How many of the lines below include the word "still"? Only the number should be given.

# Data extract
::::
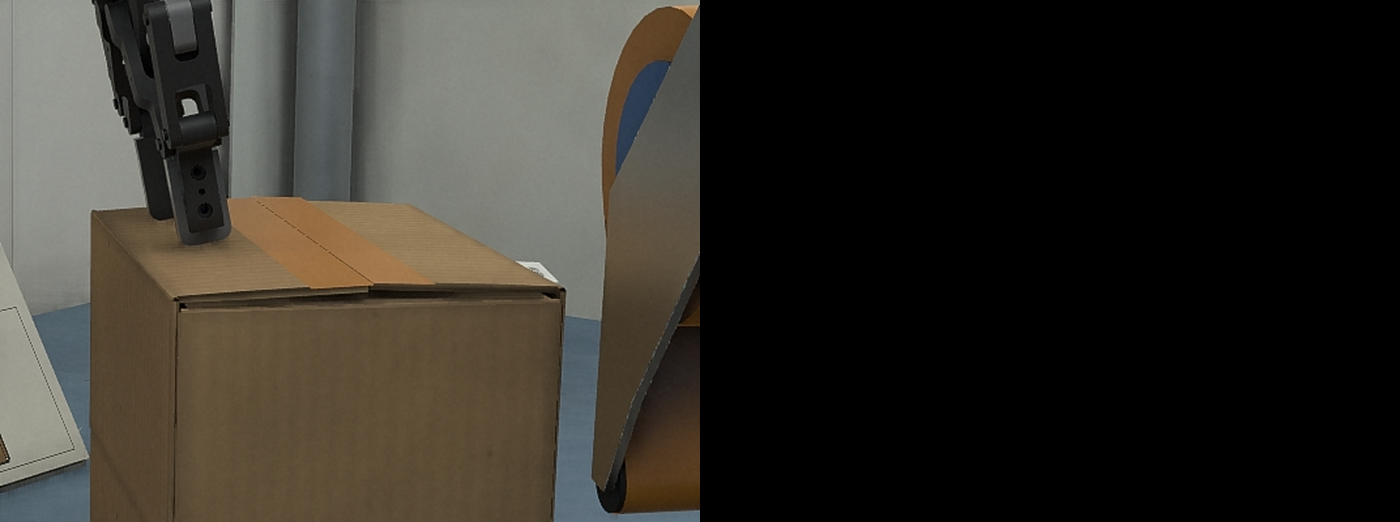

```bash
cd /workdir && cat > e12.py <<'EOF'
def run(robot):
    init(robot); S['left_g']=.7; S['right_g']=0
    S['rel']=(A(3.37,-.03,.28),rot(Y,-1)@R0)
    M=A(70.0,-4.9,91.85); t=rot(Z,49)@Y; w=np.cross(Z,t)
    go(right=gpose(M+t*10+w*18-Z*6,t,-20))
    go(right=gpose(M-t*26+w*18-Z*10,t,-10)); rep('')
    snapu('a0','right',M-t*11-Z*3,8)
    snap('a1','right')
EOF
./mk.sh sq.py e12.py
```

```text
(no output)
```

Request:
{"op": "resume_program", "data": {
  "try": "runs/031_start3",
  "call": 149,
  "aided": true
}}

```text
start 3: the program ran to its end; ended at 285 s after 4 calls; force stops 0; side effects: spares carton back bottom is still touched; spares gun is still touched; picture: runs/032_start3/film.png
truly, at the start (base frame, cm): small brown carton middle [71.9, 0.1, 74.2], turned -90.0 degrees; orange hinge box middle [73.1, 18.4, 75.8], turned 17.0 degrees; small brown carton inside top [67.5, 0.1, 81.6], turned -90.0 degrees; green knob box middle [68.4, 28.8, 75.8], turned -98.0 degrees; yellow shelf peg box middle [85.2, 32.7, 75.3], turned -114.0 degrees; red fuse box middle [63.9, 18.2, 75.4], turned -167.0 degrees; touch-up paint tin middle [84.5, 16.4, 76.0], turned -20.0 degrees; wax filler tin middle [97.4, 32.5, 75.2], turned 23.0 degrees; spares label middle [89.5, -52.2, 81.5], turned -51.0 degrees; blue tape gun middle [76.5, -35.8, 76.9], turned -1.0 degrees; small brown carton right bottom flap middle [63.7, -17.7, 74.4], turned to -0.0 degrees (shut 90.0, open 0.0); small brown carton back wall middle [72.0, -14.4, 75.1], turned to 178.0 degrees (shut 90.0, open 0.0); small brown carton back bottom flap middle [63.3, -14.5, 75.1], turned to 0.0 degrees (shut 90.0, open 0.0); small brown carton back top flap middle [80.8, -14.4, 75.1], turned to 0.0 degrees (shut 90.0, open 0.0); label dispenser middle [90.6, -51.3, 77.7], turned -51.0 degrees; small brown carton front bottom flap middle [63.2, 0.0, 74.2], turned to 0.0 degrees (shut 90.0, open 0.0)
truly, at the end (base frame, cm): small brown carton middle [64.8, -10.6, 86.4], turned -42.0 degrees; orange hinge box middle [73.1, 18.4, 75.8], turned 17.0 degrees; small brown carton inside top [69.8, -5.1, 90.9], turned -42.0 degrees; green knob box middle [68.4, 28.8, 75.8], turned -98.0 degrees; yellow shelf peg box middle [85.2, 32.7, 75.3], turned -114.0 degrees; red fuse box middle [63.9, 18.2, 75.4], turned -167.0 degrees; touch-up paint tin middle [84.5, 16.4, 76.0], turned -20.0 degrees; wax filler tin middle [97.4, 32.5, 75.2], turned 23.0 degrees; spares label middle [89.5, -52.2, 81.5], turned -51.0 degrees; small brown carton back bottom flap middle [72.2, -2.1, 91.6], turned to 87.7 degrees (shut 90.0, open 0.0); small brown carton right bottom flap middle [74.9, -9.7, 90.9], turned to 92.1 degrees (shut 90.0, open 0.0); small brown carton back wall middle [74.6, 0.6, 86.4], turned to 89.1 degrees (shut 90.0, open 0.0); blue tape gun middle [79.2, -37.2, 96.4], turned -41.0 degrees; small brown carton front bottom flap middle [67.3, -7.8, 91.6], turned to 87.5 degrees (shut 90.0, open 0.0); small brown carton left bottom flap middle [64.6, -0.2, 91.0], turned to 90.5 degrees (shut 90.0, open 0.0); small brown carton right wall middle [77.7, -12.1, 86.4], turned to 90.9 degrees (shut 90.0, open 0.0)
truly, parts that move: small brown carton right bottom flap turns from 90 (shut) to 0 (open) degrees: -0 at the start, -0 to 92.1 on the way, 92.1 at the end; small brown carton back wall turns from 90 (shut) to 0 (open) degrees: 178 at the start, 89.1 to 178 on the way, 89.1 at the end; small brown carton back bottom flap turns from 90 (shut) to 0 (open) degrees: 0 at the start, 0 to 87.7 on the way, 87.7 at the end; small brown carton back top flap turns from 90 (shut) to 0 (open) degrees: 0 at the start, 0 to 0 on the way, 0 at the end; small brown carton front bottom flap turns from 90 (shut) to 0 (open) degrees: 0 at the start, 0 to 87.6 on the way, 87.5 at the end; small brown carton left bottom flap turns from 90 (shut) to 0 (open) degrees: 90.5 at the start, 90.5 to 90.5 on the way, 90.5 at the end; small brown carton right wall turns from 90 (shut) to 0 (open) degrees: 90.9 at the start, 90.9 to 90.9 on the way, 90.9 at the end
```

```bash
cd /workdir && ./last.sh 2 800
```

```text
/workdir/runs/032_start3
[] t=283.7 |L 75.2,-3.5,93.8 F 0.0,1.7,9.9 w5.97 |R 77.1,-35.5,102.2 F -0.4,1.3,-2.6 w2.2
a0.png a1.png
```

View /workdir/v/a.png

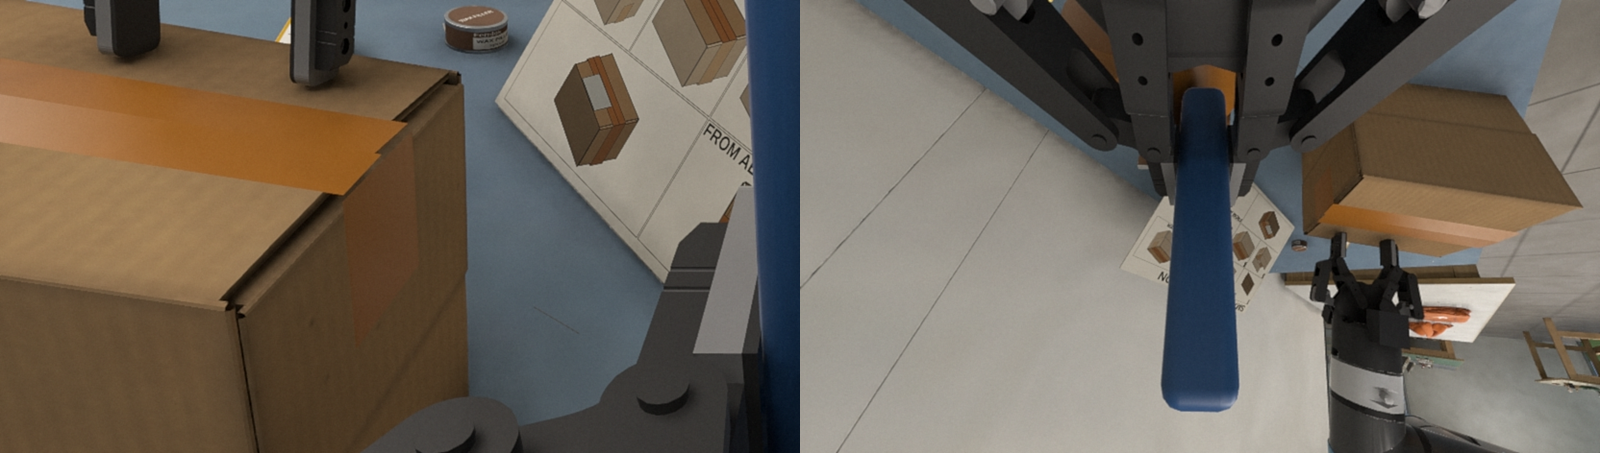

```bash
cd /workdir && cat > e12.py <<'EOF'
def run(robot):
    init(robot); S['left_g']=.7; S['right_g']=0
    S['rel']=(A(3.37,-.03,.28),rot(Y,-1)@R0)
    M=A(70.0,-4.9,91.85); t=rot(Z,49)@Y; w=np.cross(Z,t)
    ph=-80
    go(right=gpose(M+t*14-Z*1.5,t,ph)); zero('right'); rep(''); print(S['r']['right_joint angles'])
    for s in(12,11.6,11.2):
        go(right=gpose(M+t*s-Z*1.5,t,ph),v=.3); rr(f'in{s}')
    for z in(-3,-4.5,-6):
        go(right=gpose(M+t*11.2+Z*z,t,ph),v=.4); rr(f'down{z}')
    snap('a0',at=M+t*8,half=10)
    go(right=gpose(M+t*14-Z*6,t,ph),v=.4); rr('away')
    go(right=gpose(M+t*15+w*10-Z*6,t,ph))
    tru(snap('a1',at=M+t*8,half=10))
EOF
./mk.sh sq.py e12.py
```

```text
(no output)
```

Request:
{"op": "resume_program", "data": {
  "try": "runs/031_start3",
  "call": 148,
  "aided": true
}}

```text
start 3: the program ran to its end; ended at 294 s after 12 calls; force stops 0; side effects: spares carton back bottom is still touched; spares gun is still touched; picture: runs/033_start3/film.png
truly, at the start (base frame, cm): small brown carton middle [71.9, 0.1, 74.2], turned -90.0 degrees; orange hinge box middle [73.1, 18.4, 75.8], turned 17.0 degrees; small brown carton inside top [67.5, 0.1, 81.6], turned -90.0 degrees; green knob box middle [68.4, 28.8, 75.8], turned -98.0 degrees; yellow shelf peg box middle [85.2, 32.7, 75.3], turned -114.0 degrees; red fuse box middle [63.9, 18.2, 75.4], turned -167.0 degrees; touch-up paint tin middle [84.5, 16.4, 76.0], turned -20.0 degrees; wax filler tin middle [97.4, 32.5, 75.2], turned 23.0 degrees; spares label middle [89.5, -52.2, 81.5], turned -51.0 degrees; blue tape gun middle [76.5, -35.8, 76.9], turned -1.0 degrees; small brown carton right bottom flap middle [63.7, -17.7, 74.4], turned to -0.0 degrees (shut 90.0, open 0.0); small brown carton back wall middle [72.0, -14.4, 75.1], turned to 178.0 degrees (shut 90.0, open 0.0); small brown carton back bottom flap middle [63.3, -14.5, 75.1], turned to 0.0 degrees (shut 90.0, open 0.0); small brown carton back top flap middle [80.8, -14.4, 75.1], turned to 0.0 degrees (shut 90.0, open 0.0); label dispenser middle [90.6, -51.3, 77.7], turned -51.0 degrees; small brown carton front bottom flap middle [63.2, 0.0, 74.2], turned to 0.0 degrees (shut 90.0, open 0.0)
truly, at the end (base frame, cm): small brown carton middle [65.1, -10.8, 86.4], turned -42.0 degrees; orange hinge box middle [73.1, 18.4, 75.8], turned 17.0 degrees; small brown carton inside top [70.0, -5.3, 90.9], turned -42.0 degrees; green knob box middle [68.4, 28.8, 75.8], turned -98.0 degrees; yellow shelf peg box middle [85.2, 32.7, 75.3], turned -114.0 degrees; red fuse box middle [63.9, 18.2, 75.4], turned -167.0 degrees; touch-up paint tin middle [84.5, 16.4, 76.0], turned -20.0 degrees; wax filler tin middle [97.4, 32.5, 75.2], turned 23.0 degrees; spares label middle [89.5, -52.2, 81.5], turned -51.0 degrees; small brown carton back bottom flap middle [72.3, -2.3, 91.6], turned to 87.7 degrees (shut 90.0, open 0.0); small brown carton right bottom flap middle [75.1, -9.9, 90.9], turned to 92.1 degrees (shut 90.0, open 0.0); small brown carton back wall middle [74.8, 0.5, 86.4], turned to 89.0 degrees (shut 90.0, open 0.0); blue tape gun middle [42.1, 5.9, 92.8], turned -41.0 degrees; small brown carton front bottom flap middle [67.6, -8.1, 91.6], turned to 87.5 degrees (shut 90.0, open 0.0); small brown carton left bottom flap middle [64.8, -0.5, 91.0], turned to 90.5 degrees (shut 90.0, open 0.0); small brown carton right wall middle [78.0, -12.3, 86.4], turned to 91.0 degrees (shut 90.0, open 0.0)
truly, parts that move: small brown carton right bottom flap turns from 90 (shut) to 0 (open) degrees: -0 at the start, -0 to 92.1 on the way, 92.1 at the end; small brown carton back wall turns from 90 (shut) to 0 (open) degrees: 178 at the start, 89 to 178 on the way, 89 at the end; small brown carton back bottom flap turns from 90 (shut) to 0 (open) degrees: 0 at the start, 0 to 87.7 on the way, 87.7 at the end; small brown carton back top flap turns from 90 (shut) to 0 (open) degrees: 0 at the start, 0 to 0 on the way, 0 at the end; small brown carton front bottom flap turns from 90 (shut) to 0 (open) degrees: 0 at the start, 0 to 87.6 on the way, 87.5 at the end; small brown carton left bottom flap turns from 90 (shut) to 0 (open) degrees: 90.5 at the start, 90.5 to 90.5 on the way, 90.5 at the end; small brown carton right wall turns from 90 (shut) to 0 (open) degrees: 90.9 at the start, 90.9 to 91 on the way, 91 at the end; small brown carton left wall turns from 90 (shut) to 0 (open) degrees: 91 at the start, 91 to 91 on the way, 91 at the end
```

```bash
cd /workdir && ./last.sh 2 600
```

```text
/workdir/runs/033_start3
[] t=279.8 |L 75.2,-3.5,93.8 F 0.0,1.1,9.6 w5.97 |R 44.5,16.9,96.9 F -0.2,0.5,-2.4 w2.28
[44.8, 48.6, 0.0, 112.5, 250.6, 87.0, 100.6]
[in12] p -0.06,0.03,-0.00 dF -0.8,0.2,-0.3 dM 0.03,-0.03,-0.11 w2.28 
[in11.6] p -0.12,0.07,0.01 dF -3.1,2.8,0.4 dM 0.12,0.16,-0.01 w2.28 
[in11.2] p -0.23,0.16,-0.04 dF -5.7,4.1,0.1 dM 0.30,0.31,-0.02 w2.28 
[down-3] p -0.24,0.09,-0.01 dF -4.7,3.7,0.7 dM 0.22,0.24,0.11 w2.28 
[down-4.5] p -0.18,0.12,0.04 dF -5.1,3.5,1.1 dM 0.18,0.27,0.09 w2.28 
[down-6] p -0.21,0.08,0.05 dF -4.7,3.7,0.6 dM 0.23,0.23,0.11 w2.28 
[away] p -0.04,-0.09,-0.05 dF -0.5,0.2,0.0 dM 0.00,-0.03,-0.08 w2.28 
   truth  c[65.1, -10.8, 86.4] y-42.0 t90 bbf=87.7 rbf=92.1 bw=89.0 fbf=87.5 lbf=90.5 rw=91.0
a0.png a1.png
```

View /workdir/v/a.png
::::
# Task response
2